The APS technology breaks down the organic waste at high temperatures in the absence of oxygen to produce solid, liquid and gaseous products. The solid product comes in three main forms, carbon black, activated carbon and bio-char. The liquid product is a bio-oil and the gas is a bio- or syngas, composed mostly of carbon monoxide, hydrogen and methane. These products are very similar to naturally occurring materials like coal, oil and natural gas and can easily substitute for fossil fuels and the products made from them.
Carbon black is a term is often applied as a sweeping definition covering everything from activated carbon to the lowest quality of bio-char, but is in fact a distinct product on its own. The International Carbon Black Association (ICBA) defines carbon black as a virtually pure elemental carbon in the form of colloidal particles that are produced by incomplete combustion or thermal decomposition of gaseous or liquid hydrocarbons under controlled conditions. Its physical appearance is that of a black, finely divided pellet or powder.
Due to its unique properties, the uses of carbon black include pigmentation, ultraviolet (UV) stabilization and conductive agents in a variety of everyday and specialty high performance products, including but not limited to:
Almost all carbon black is manufactured from fossil fuels, heavy aromatic oils and natural gas. Cost of production varies widely with fluctuating world prices for these raw materials. The APS technology utilizes biological feedstock for our raw material, giving a near constant cost and supply of raw materials, while being more environmentally sound. The carbon black produced using the APS technology is of high quality and purity but can be set to produce Carbon Black of differing quality, depending on the needs of the clients.
Some of the feedstock produces an activated carbon, used mostly in filtering applications. Activated carbon is a porous highly adsorptive form of carbon used to remove color or impurities from liquids and gases, in the separation and extraction of chemical compounds, and in the recovery of solvents.
The Canadian and worldwide outlook for activated carbon is for continued growth, as increasing stringent environmental requirements drive both developed and developing regions to incorporate the material in water and air treatment systems. The global market for activated carbon is expected to grow 10% annually in the next 3 years according to a market analysis by IBK Capital Corp.
Biochar is the general term for the carbon rich product produced using pyrolysis. It is the impure form of the products mentioned above, but still has a value, mostly as a soil amender. There is a large body of peer-reviewed literature quantifying and describing the crop yield benefits of biochar-amended soil. Field trials using biochar have been conducted in the tropics over the past several years. All showed positive results on yields when biochar was applied to field soils and nutrients were managed appropriately. Large scale field trials have recently begun on highly fertile Iowa Mollisols by the US Department of Agriculture’s Agricultural Research Service (USDA-ARS).
Besides benefits to crop yields, biochar also has another environmental benefit, sequestration of carbon. Scientists have shown that biochar can stay in the soil from several hundred to a few thousand years.

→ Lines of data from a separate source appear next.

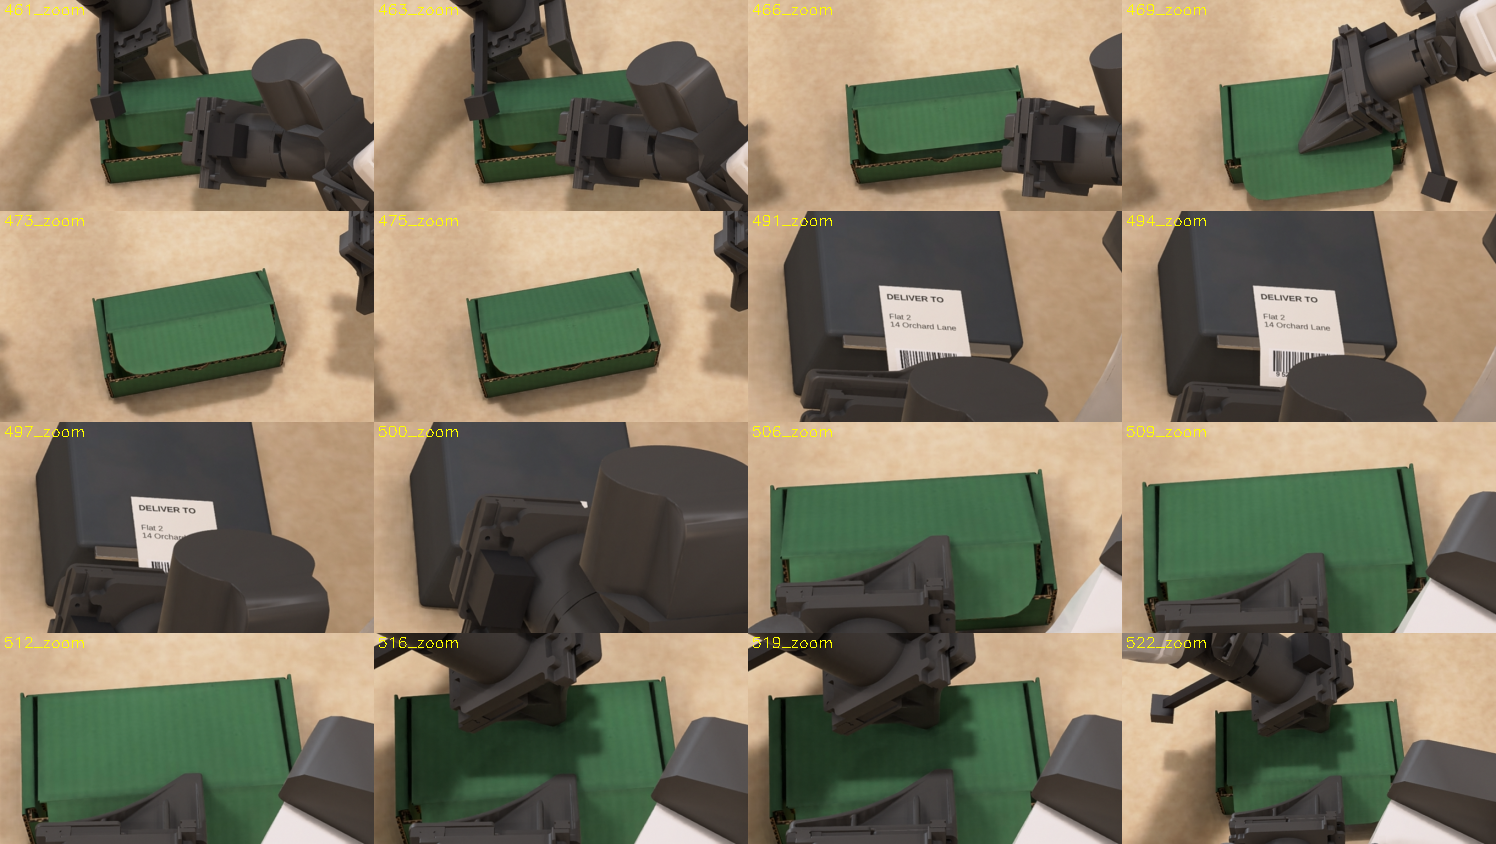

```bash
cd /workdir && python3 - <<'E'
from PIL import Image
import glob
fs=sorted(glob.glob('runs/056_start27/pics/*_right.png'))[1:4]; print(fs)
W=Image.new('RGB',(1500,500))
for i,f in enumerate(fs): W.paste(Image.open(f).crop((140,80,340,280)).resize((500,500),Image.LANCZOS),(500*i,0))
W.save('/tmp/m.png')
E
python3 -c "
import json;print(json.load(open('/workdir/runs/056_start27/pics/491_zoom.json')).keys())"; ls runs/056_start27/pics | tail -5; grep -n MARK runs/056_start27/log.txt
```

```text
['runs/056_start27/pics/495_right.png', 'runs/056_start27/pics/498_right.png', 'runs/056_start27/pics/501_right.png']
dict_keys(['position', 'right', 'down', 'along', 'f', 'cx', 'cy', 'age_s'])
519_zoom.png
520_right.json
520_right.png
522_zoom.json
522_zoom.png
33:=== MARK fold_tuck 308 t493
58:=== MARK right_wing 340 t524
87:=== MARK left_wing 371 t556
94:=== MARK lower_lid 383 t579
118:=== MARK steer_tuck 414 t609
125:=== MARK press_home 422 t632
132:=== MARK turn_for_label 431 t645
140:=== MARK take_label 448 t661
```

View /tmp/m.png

Pyrolytic liquid is referred to by many names including pyrolytic oil, bio-oil, bio-crude-oil, bio-fuel-oil and pyrolytic tar. The crude pyrolytic liquid from an indirect-heat pyrolysis process is usually dark brown and free flowing with a distinctive smoky smell. Chemically, it is closely related to biomass in elemental composition and is composed of a very complex mixture of oxygenated hydrocarbons.
On the market, the most widely used technology to produce bio-fuel is pyrolysis. The problems in pyrolysis are generally that a lot of carbon dust is contained in the oil, and the process is difficult to control and sensitive to pollutants. Bio-oil also generally has a low energy content of 14-19 GJ/tonne because of a higher water content.
With the APS’ three stage pyrolysis, it is easier to control the process making it less sensitive to pollutants as well as removing carbon and other impurities from the liquid. The bio-oil from the APS System is therefore lighter and purer than those obtained from fast pyrolysis systems. Pyrolysis oil from the APS technology can be more readily used as a fuel source, without requiring additional refining. Depending on the organic waste source, it is comparable to light fuel oil.
The syngas produced is used to keep the APS boilers at the required temperature. About 50% of the gas produced is needed for this. The rest of the gas can be used to dry feedstock if needed. In the case of excess syngas this can be used to heat buildings or to create energy to feed the grid.